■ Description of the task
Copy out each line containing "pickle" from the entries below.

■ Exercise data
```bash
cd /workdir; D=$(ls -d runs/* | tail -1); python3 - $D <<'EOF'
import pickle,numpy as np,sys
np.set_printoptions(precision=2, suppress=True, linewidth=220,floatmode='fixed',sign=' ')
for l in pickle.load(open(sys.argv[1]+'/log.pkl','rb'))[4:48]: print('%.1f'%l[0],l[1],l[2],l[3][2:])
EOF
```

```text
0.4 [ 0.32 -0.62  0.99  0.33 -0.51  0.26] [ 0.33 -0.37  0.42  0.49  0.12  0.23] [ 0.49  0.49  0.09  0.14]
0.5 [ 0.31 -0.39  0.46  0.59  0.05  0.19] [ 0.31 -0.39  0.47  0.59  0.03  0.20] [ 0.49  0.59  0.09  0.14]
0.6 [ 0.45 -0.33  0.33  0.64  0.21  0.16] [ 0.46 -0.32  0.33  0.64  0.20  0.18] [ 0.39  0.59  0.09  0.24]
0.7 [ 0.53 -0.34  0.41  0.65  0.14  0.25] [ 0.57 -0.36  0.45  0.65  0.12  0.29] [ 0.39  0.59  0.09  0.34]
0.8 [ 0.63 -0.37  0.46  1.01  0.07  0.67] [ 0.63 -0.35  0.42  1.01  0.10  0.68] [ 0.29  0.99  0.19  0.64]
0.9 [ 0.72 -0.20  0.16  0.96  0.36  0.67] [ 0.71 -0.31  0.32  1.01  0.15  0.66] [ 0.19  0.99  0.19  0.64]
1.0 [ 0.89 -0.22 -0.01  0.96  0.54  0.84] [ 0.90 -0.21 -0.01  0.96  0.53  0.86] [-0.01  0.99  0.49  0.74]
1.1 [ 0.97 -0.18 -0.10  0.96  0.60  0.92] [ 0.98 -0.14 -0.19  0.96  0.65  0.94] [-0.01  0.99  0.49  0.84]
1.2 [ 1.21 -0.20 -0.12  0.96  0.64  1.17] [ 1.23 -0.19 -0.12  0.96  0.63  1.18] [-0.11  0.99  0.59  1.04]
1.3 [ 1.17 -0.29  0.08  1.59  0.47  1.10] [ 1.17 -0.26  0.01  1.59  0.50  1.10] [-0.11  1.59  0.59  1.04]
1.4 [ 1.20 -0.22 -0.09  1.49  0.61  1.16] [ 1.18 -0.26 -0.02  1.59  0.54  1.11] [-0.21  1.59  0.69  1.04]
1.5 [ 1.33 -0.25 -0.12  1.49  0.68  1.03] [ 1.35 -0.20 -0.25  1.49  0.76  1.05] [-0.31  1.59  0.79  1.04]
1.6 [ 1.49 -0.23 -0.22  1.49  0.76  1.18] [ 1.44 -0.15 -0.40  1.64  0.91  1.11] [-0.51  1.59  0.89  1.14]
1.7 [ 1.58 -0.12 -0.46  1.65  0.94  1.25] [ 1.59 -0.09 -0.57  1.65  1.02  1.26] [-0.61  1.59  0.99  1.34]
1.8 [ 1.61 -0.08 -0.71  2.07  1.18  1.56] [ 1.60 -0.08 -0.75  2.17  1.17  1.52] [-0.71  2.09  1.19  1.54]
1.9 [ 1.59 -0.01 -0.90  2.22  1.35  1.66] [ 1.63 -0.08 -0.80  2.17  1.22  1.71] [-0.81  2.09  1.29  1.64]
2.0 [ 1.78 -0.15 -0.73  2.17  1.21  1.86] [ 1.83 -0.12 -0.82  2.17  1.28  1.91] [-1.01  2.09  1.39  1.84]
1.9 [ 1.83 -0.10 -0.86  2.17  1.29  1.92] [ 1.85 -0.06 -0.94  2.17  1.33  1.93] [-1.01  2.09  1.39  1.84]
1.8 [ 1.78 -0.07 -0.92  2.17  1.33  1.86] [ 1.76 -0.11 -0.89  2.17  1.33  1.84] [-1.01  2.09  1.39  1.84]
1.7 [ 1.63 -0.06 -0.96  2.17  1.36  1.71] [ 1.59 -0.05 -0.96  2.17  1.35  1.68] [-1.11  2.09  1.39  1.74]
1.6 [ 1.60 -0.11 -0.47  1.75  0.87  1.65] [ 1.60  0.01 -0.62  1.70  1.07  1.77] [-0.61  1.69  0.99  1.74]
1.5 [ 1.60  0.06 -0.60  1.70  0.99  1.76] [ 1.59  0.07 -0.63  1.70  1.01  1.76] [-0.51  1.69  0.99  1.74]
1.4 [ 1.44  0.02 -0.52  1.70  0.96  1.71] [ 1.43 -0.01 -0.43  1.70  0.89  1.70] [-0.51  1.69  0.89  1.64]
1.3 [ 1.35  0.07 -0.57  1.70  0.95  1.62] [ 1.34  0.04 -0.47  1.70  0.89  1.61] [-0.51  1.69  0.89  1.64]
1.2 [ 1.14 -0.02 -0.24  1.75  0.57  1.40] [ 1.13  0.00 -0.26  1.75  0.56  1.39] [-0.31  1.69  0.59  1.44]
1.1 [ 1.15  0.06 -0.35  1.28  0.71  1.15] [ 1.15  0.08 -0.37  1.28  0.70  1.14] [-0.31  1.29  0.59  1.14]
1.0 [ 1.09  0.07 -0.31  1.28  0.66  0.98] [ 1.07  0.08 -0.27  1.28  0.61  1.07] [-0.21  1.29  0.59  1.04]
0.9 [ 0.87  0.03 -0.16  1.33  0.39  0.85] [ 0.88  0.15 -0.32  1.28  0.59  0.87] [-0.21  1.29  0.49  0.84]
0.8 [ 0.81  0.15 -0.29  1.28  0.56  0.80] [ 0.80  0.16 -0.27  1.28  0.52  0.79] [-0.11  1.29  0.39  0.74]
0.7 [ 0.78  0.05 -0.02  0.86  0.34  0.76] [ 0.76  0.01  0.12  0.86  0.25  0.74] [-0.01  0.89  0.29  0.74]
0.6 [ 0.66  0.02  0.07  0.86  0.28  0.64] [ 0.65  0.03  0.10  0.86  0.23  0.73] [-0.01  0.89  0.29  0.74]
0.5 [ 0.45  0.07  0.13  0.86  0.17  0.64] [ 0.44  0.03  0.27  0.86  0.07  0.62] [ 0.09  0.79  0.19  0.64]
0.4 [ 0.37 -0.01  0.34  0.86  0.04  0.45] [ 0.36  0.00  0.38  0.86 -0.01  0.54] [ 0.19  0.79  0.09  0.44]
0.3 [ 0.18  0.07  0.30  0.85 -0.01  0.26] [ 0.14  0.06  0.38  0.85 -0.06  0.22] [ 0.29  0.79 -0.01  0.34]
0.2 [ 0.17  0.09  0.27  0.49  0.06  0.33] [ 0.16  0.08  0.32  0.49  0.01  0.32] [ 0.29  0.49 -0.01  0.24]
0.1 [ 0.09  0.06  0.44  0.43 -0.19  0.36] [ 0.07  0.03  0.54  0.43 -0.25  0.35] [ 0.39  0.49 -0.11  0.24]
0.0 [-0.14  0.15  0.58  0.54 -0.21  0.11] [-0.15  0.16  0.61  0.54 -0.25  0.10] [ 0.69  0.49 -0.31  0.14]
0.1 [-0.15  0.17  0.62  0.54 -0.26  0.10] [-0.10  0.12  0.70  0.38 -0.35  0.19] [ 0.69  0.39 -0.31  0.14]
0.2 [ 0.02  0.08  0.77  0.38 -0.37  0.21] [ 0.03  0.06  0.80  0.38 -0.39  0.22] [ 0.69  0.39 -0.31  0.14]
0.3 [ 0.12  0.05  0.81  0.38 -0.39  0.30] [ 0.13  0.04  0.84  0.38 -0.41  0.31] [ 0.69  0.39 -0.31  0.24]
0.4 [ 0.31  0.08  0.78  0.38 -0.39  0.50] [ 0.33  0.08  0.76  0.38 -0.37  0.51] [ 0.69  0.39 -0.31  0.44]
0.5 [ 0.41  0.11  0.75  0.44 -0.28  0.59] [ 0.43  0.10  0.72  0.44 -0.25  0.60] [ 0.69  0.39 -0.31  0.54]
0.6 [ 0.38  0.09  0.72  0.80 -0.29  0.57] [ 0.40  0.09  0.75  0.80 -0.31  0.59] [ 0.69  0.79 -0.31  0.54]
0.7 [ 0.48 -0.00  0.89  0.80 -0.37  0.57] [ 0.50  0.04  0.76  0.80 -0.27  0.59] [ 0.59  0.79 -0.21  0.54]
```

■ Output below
import pickle,numpy as np,sys
for l in pickle.load(open(sys.argv[1]+'/log.pkl','rb'))[4:48]: print('%.1f'%l[0],l[1],l[2],l[3][2:])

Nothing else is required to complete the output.